The brief talk – and it can’t take huge amounts of time – centered on what the team did to crack the case. Here’s my problem with it, I said. Did they crack the case? Youngest responded that they had, to which I asked what if that wasn’t McGee at the terminal? What if that was someone else, someone that you didn’t necessarily know and trust? Would that make what they did the right thing to do? Youngest – now in seventh grade – has had enough conversations to understand the notion of legal process and could see that the process had been upended in the interest of public safety. But my subsequent conversation with him went to the need for the process in the first place. I pointed out the recent issues with the IRS, specifically in regards to using it as a political tool against libertarians and conservatives, as well as the Obama Administration’s vicious war against whistleblowers, who often were moral people who were trying to shed light on abuses within the system and not incompetents or malcontents. It might seem heady stuff for a middle-schooler, but the reality is that the kids are generally capable of understanding topics if you’ve raised them to “play up” in conversations and have tried to make them as understandable and matter-of-fact as possible. There have been times with my own kids when they’ve asked questions on the spur and I’ve told them that I’ll come back to them after having a chance to think about it. It isn’t that I don’t know the facts or have an opinion on it, but that I need a little time to think through how to present an answer that’s understandable for the age level; that said, there have been a few instances where I’ve gone back to fact-check myself so I don’t come off sounding like a moron (not a hard thing to do sometimes). One or two days later, I’ve come back with Remember that question you had about…?
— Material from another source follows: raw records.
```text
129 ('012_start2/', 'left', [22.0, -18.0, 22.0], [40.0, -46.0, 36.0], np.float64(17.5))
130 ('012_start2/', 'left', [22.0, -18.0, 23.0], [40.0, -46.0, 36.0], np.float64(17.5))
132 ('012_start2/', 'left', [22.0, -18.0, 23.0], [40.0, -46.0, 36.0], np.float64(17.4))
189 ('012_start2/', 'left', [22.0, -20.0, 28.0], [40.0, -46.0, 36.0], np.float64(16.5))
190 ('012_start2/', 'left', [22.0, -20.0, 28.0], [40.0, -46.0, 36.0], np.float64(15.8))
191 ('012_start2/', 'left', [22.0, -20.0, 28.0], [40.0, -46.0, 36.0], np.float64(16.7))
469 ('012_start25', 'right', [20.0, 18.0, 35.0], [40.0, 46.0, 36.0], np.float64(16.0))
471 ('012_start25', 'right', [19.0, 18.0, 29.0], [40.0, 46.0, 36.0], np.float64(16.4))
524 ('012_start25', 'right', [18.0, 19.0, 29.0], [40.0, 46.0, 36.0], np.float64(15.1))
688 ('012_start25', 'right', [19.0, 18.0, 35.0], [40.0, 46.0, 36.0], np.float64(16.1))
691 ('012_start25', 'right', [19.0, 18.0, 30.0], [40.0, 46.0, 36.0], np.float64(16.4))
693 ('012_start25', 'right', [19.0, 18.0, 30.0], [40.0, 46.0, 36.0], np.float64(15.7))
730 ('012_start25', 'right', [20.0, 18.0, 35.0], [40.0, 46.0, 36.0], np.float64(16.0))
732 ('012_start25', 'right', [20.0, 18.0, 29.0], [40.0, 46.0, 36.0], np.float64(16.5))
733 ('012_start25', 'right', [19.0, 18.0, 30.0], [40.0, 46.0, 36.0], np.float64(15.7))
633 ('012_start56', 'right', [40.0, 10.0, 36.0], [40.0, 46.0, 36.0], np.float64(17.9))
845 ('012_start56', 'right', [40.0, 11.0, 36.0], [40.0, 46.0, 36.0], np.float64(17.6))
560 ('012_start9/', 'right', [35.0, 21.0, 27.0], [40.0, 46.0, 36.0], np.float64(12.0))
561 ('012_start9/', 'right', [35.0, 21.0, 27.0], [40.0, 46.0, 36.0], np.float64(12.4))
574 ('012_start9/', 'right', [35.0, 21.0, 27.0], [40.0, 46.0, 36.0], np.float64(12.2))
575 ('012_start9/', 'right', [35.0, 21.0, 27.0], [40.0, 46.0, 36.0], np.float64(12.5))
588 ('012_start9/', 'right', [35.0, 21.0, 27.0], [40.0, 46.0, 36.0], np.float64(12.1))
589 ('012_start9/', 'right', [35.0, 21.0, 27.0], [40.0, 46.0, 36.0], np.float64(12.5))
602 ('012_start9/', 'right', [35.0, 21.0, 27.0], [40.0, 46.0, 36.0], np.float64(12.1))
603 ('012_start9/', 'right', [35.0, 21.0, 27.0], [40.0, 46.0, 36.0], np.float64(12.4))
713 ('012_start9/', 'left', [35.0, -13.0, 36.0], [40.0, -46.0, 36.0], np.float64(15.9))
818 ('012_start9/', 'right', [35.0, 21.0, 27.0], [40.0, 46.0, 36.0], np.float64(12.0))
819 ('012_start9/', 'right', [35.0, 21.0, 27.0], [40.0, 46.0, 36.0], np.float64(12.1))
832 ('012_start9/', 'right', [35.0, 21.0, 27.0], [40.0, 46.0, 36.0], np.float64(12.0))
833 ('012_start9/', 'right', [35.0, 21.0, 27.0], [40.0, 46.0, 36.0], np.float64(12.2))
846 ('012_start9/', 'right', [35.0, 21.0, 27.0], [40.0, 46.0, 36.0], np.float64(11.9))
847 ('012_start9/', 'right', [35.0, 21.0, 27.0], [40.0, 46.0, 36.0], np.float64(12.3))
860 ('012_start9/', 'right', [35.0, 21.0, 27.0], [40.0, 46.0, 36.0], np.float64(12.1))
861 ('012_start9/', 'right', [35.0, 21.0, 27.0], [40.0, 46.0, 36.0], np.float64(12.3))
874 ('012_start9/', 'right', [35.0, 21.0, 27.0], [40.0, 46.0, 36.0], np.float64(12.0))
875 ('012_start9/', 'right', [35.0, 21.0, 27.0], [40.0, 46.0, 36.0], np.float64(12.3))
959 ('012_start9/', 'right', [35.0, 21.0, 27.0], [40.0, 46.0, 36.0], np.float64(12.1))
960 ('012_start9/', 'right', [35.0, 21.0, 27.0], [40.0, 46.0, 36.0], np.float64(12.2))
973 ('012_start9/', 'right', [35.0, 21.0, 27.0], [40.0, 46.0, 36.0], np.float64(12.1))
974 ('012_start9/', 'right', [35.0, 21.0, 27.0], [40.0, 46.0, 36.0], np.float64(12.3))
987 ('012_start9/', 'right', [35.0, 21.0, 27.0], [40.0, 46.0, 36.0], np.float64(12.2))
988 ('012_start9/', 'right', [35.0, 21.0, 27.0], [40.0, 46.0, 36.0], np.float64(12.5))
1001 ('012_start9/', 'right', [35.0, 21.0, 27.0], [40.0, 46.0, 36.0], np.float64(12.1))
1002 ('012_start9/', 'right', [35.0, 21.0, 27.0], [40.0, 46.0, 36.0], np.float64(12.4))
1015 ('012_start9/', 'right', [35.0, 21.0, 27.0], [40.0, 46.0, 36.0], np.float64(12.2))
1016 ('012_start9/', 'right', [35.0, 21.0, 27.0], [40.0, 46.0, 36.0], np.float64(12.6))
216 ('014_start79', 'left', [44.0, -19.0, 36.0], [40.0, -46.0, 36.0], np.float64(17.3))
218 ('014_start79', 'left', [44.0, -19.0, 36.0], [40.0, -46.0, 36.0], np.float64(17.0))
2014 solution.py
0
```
The point to the conversation was to at least give Youngest a glimpse into the issue of government surveillance, that there was more there than just a friendly fictional scout-leading character on a popular television show who could be upending the process. It was also to give him a sense that the legal processes are there for solid reasons and that the technology can be a double-edged sword, to protect the common person from the vagaries and senses of the poltical operatives and hacks that populate the upper levels of the various bureaucracies, willing and able to abuse the system for the ends of themselves or the hands that feed them.
There have been other situations that have arisen since then that have led to further conversations on the question of privacy and surveillance and both my wife and I have pointed them out to one or more of the kids as they’ve been around. The point is to make yourself aware of the issues in our society and whenever possible, find a way to present them to the kids so that they have a grounding as they grow. These are the years that will allow them to begin developing the habits that protect them when they’re finally adults and my expectation is that America is going to have a moment of truth about how far the security apparatus should go in the pursuit of security.